この島の風紀を司る機関に所属する一人として、これは欠かせない。

当然、今日もその時間を確保…するつもりだった。
本来、この作業は屋内で行う。
その方が落ち着くし、意識すべきものも少なくて済む。
しかしながら、今日はそうもいかなかった。

暖かみのある陽は仄かにオレンジ色への移ろい始め、衣替えはまだ少し早かったかと思わせる風が首筋を撫でる。
学生街、常世公園。

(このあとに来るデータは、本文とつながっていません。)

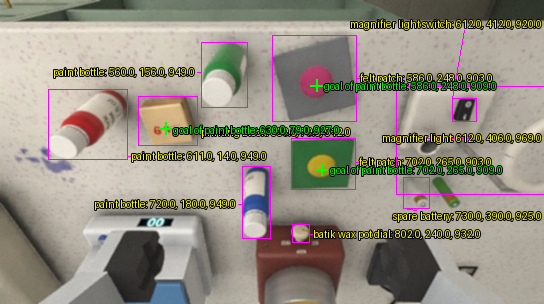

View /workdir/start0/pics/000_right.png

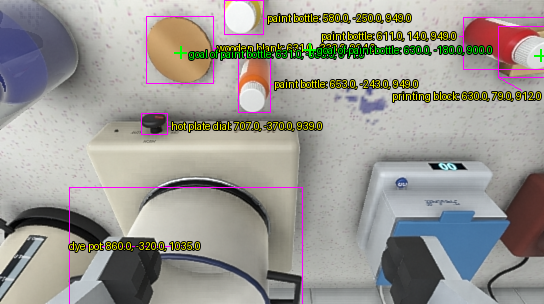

一人ベンチに腰かけ、オモイカネ越しにトピックに耳を傾ける。
ある程度周囲への意識こそ向けているが、安全地帯で警戒の必要など無い。
殆どの意識をトピックへと傾けていた。

青霧在 > 情報の咀嚼は様々な事象に彩りを与える。
話題、知恵、物事への選択肢、意志。
時事を取り入れるかそうでないかが思考に及ぼす影響というのは、軽率に考えてはならない。
あらゆる面で不安定なこの島において、知らぬは命取りとなり得る。
最前線に立つ者として、戒めのようにそう感じている。

「例年通りか……」

この島での生活も5年目に突入した。
そして、毎年見るトピックが新入生絡みのトラブル。
その内容はおおよそ3つ程度に分けられると考えている。
……その中で最も意識を引くのは、居住区外と歓楽街(落第街)における事件、事故。

風紀委員会は年中注意喚起を出している。
歓楽街、落第街、山や未開拓地域などに軽率に近づいてはならないと。
風紀委員会のみではなく、他の委員会もそういった注意喚起は怠らない。
新年度や長期休暇前といった時期は特に厳しく忠告するものだが、毎年こういったトピックは出て来る。

「……バカなことを……」

嘲りなどでは決してなく、呆れ……よりももっと別の何か。
小声、しかし重々しく吐き捨て、深く息を吐く。
ゆっくり吸い直し、意識を整えようと目を瞑った。

青霧在 > 慣れとは、気のゆるみとは、恐ろしいものだ。
学園都市常世は法治された都市であり、安全に暮らせる場所だ。
悔しいことだが、完全に安全であるとは言い切れない、とはいえこの都市ほど安全な場所は今の世界にどれほどあるのだろうか。
存外己が無知なだけで、海外はもっと安全なのかもしれないが、知る限りではこの学園都市は世界有数の安全な都市の筈だ。

「……どうしてに出てしまうのか……」

しかし、保証された安全の外に出るのであれば、その限りではなくなる。
落第街と呼ばれる区域、路地裏、未開拓区域。
場所に限った話ではない。居住区での戦闘行為や犯罪行為、異能や魔術の無断行使。
こういった規則から外れた行為もまた、保証から外れる行為だ。

風紀委員会はこれら外れた行為へ対処、取り締まるが仕事だ。
しかし、そもそも事前に防止するのが理想であり、望ましい。
故に、誰かがへと出てしまったというトピック自体、胸の内に何かが刺さったような感覚に襲われる。

青霧在 > 無論、少なからず全ての学生の行動を統率するような行いを為せるなどと考えてはいない。
如何に強大な組織であっても、思想や行動を統率し誘導するのは至難であり非現実的だ。
それを為そうとするのは傲慢だろう。

しかし、そんな真実は関係ない。
俺たちの仕事は非現実を為すことだ。
不可能だと分かっていても、可能な限り極限まで非現実を為すべく動く。
それが風紀委員としての定め……と、自分だけで勝手に思っている。
共感は求めない。強要もしない。
自分はあくまでそう思っている、ただそれだけだ。


オモイカネの画面上部にポップアップが表れる。
輸送車両が出発したという報せだ。
この後の任務に向けて自分も乗る予定の車両である。

「まだあるか」

委員会街からここまで、まだ少し時間がかかる。
今日は昼に予定を捻じ込まれた都合で委員会街まで戻れず、この公園で輸送車両に拾って貰うことになっている。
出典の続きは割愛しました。